December 10, 2011
Digging deeper
When you've dug yourself into a hole, so far down you can't see the sky any more, the answer is to dig faster. You never know, you might come out in China.
This is the primaeval advice upon which Europe's politicians are now working: to dig their own grave, gratuitously deep. At 5 a.m. Friday, euro time, they reached a deal to solve the mess created by the imposition of a single paper currency on various incompatible sovereign economies. They will impose uniform budgetary practices throughout the eurozone, thus further binding countries left with too little room to manoeuvre.
Or rather, as many as 23 of the 27 members of the European Union resolved upon this grand Summit gesture. All will, according to plan, adopt common labour-market regulations, common corporate tax rates, and so on. All for the sake of saving not themselves, but their common currency.
Indirectly, the purpose of the scheme is to save the hides of various politicians, especially that of Nicolas Sarkozy of France, a country about to lose its triple-A rating. And, Angela Merkel of Germany - this fine Prussian lady, Bismarck in a skirt, whose instinct for order was explained to me by a Czech connoisseur.

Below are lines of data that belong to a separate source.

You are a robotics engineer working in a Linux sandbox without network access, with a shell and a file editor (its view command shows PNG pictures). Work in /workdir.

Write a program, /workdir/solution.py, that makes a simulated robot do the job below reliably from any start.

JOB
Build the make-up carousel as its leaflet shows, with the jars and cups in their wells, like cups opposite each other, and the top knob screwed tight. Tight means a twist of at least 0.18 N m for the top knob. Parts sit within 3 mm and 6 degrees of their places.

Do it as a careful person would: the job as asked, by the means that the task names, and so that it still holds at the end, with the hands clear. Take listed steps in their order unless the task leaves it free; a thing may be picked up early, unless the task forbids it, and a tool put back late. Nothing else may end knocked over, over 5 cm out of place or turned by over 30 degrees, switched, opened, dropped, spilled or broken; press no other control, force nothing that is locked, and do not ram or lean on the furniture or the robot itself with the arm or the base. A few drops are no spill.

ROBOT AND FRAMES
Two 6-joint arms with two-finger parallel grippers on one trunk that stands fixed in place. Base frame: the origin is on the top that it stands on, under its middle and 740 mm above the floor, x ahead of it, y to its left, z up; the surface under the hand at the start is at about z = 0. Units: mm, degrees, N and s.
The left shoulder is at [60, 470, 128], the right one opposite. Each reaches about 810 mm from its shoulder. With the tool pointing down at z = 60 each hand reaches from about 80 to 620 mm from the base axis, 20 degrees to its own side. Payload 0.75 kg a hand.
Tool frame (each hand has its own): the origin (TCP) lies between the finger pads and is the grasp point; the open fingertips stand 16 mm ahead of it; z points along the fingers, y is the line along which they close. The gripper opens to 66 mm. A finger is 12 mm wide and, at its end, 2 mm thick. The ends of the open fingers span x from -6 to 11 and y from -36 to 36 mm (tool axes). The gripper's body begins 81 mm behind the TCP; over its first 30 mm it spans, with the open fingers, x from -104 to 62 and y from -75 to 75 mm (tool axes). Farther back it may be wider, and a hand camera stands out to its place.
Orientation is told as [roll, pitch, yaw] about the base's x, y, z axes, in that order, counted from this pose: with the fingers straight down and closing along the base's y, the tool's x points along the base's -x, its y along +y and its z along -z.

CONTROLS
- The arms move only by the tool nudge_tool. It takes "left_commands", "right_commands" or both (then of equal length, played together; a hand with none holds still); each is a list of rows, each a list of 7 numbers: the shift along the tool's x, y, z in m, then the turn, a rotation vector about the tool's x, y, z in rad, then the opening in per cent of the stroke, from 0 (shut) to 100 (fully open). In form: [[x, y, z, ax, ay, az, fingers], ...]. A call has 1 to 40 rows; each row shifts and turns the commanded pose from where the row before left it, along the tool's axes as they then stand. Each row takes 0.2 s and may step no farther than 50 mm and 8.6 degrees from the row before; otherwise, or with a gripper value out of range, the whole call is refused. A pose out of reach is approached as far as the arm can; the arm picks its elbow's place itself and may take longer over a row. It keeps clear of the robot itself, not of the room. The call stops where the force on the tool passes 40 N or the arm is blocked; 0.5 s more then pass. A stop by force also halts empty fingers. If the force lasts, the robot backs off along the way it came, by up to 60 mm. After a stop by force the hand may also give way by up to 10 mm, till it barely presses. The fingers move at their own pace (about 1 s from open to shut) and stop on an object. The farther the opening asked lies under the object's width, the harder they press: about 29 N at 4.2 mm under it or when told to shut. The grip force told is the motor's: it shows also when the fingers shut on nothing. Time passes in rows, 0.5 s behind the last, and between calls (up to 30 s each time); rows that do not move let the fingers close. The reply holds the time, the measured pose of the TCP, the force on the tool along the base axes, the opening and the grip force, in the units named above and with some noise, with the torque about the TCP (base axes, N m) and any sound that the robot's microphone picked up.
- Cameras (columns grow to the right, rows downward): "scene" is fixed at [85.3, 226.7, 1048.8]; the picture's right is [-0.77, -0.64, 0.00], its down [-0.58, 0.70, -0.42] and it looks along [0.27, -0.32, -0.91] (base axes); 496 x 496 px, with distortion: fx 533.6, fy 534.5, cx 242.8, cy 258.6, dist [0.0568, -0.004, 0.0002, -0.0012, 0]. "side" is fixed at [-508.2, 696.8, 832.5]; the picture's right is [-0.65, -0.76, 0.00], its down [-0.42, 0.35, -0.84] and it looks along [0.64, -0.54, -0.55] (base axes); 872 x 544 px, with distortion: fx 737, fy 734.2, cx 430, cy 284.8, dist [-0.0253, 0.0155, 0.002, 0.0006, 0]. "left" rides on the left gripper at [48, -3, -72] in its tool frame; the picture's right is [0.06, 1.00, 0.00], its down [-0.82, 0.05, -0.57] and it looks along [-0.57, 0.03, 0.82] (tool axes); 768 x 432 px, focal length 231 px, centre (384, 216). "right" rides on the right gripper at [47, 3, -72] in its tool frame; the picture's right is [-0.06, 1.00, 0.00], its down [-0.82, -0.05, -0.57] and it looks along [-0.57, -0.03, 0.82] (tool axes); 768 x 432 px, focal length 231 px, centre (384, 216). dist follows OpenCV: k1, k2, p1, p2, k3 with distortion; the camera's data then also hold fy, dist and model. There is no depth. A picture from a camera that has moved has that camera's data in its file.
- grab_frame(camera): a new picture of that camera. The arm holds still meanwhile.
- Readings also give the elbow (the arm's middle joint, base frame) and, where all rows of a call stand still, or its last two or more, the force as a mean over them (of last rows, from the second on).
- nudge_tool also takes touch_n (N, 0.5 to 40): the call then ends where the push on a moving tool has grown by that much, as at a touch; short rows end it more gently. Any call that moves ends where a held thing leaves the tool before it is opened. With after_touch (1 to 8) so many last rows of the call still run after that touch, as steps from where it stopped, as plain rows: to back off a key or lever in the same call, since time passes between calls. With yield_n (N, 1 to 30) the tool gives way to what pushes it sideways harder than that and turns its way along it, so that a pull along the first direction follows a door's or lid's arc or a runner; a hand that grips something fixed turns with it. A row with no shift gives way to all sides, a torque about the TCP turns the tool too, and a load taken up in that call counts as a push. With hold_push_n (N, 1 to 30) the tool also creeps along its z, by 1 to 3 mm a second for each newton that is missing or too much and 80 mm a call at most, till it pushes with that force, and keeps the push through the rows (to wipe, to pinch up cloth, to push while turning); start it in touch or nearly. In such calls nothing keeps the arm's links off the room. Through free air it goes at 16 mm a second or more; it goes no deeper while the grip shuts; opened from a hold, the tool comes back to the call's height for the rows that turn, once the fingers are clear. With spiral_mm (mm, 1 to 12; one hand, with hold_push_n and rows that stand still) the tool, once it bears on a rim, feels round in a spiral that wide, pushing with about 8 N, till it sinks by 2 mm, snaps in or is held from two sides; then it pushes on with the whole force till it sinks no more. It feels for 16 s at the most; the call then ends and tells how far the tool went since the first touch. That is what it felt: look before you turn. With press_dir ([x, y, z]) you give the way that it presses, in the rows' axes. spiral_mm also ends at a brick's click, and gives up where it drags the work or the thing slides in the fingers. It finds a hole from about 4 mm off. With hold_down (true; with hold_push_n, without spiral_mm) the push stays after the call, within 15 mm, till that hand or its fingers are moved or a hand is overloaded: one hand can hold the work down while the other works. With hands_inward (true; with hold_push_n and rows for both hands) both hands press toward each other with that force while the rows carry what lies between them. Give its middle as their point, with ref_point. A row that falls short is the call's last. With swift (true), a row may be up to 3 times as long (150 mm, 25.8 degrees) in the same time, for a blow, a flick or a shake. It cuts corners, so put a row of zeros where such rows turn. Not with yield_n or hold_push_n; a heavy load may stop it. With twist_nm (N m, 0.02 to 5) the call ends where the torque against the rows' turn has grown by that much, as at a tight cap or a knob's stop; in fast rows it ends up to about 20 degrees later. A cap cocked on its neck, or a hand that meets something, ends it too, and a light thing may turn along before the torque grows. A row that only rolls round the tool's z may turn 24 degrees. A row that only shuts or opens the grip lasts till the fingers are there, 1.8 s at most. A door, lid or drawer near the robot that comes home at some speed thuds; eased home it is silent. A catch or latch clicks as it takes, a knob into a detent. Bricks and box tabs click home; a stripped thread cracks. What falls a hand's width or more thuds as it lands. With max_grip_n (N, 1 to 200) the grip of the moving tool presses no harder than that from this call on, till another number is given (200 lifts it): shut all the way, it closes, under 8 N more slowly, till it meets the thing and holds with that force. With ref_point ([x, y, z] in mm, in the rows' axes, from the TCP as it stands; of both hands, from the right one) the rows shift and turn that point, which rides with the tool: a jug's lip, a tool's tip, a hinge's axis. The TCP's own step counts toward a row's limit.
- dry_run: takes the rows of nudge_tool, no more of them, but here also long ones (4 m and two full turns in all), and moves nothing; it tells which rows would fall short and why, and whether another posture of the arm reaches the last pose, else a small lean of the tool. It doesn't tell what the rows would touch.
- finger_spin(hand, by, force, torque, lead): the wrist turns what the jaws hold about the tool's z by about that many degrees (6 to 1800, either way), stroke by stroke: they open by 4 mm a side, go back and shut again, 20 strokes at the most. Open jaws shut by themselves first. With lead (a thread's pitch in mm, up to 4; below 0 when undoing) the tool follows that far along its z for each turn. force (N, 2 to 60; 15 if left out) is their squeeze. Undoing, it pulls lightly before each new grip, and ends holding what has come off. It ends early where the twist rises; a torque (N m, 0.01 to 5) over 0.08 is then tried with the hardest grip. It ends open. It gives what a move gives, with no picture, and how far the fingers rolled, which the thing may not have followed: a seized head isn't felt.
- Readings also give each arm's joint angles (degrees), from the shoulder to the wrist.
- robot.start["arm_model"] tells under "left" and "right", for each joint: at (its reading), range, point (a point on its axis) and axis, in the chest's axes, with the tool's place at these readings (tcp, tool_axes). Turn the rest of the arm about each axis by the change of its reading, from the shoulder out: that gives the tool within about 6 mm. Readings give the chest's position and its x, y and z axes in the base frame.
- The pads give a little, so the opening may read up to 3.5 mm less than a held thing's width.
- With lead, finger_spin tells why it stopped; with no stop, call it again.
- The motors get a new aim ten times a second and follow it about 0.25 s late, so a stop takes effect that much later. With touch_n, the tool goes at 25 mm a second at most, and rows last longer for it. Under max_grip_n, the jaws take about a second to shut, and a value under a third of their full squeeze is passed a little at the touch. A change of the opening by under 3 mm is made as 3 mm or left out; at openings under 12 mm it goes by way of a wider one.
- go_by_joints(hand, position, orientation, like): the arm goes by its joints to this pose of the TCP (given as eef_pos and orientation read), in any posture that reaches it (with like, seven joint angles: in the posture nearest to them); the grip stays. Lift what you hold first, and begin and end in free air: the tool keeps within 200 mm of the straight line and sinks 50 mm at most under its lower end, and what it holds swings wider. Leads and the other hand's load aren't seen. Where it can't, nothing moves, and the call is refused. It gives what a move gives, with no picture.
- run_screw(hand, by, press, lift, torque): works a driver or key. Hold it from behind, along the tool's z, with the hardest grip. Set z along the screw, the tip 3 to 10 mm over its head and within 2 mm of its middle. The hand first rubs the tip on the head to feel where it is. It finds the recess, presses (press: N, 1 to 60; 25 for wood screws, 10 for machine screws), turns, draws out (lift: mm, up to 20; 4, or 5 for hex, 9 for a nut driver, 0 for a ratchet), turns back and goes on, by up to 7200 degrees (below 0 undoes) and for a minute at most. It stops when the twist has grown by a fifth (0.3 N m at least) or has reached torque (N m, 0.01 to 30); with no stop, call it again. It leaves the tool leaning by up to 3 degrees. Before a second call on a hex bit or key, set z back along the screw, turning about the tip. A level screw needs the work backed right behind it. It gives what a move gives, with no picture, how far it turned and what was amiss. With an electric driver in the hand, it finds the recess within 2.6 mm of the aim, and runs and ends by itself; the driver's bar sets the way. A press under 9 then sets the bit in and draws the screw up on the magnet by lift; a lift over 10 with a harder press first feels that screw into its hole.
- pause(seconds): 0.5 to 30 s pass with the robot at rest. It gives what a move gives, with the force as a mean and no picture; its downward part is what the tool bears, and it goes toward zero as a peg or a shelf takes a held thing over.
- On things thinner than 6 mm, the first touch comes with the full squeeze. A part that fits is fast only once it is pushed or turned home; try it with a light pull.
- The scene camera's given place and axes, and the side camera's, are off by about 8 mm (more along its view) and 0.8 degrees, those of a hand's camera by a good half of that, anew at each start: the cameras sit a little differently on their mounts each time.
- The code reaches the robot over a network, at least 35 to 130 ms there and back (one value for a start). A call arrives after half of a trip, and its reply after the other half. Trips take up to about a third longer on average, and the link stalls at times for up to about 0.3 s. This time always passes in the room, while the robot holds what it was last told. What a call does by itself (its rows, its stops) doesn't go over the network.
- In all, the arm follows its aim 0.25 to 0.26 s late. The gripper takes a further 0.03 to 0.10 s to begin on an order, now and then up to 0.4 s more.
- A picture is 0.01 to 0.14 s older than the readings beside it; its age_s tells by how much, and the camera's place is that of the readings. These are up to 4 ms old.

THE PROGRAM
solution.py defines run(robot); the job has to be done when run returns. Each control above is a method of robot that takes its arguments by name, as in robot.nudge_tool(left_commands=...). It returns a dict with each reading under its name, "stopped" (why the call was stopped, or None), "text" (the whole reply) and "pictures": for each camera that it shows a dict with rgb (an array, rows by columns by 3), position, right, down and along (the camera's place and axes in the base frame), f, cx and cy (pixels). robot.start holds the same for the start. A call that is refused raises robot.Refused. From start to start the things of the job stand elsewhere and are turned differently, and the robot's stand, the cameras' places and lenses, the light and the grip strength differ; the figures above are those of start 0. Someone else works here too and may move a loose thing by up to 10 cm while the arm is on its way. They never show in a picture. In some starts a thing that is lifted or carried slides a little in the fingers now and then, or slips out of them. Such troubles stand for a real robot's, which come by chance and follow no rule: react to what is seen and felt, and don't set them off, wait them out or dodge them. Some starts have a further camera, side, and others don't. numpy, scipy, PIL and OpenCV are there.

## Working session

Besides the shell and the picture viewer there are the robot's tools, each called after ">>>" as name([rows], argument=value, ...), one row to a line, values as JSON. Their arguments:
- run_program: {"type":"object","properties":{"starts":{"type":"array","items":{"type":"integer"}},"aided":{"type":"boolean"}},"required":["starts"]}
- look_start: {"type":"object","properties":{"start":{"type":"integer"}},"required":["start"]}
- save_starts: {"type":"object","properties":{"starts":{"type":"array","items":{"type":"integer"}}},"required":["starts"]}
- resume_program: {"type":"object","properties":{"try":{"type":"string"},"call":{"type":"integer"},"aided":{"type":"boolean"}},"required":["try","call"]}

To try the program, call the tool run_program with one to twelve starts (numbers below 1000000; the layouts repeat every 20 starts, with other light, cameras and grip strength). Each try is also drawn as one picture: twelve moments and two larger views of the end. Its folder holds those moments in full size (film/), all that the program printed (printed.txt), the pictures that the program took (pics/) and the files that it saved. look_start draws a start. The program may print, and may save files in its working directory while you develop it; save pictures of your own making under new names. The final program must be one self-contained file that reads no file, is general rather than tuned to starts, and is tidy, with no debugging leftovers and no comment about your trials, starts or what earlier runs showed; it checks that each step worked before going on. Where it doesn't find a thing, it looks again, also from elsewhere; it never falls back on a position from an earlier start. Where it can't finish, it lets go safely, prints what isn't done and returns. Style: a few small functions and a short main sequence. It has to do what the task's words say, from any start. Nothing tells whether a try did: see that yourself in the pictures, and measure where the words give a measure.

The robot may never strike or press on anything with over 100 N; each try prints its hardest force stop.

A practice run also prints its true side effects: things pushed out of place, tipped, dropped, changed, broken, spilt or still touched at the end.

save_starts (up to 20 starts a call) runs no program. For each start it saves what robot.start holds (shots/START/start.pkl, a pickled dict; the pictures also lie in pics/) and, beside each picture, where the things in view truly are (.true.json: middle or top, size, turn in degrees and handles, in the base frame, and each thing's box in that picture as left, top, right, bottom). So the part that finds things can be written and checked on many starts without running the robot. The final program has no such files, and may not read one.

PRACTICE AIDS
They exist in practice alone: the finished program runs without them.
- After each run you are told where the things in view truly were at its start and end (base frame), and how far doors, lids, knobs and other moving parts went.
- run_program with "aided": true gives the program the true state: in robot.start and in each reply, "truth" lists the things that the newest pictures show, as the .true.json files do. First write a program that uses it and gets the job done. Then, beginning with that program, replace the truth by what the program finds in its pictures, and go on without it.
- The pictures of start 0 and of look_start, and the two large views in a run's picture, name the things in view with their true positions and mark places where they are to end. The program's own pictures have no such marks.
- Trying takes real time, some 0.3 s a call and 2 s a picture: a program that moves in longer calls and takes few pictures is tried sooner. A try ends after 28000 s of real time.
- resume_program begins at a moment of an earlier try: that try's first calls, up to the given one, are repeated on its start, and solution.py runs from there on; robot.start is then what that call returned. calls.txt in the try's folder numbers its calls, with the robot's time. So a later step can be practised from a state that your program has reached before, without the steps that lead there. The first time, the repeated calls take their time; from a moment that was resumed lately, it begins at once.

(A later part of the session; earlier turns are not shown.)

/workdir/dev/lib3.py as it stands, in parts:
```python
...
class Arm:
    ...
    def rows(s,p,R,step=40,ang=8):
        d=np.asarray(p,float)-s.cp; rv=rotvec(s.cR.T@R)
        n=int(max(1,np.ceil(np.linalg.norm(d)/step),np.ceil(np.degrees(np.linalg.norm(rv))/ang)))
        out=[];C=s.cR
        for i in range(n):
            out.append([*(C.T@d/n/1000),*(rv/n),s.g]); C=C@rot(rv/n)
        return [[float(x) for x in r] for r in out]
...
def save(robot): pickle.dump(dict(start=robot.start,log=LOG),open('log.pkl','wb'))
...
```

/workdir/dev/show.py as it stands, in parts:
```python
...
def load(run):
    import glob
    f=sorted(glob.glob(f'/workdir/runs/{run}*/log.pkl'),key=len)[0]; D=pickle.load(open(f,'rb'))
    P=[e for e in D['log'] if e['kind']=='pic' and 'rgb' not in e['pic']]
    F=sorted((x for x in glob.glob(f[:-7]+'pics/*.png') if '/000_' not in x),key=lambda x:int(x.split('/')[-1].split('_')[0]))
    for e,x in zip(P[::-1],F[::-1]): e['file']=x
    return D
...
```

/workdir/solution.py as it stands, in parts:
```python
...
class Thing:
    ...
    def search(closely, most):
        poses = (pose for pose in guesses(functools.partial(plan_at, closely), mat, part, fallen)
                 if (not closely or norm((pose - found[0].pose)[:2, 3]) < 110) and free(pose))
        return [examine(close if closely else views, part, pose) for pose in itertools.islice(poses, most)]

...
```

Merkel does not seek German leadership for Europe. Rather, she accepts the Prussian destiny of acting out the principle of regimentation. It is a selfless task. It requires indifference to pain.
The count of participating eurozone signatories is uncertain, because several half-signatories have reserved the right to consult their respective parliaments - which is death on any 5 a.m. agreement. Britain has definitely opted out, and generally, the British, Scandinavians, and Central Europeans (i.e. east of Germany) would rather watch Merkel and Sarkozy dig, than fetch their shovels.
Which means, they would rather take their risks that the European Commission will not try to punish them. In particular, David Cameron of Britain, by decisively rejecting the eurozone, lost all influence over a commission which, by his own account, has been targeting Britain's financial services industry. Perhaps by 5 a.m. he had forgotten one of the great truths of politics: that hell hath no fury like a bureaucracy scorned.
At core, to my mind, untutored perhaps in the finer fiscal arts, but possessed of an impudent common sensicality, we have an attempt to overwhelm Nature. The eurozone will try to create a uniformly "hard" paper currency, by means of budgetary discipline imposed upon countries that have never entertained the possibility of such a thing, over the likely objection of their entire electorates.
"Put not your faith in man ... your trust in princes." (I am quoting from one of Europe's founding documents.) Place not your confidence in politicians. Economic arrangements which depend upon the goodwill and continuing good behaviour of the political class, must fail.
If you really, sincerely want a "hard currency," that will be accepted across any national frontier, and impose fiscal discipline even where it is least wanted, choose gold. Or, choose some equivalent commodity basket of universally recognized value, beyond the capacity of princes or politicians to manipulate.
But as I wrote the week before last, when the present farce was already reaching to its crescendo, Europe's politicians are showing leadership all the same, by grappling directly with their self-created problem. The result they achieve will be the precise opposite of the result intended, but leadership often consists of catastrophic failure.
And failure is the great liberator. Had the politicians simply ignored their problem, and hoped for it to go away, it would have begun to solve itself by a more gentle and piecemeal collapse of the euro. Greece, and other countries in similar straits, would have begun eurodeflating of their own accord, having no choice; their debts would be resolved in accelerating markdowns. The Greeks and others would have to adapt to the consequences of past profligacy. They could forget about their pensions. There would be riots, of course, but no one, not even Greeks, can riot forever.
Country by country, the euro would have had to be abandoned, usually for experiments in the reintroduction of currencies that could be hyperinflated. Once everyone had had a taste of that, the idea of discipline would be more universally subscribed.
This would be, politically, very hard to watch, but such was the old pluralistic genius of Europe. One sovereignty goes down, but another remains standing. They learn what does and doesn't work, from each other.
They never previously had all to make the same mistake together.
Instead, now, the politicians are working to guarantee the catastrophe will be pan-European. The insupportable euro will now, most likely, come down all at once. And it will take the various other pan-European institutions with it. They may not realize yet, but they are working assiduously towards a future where the European Union solves all of its problems, by ceasing to exist.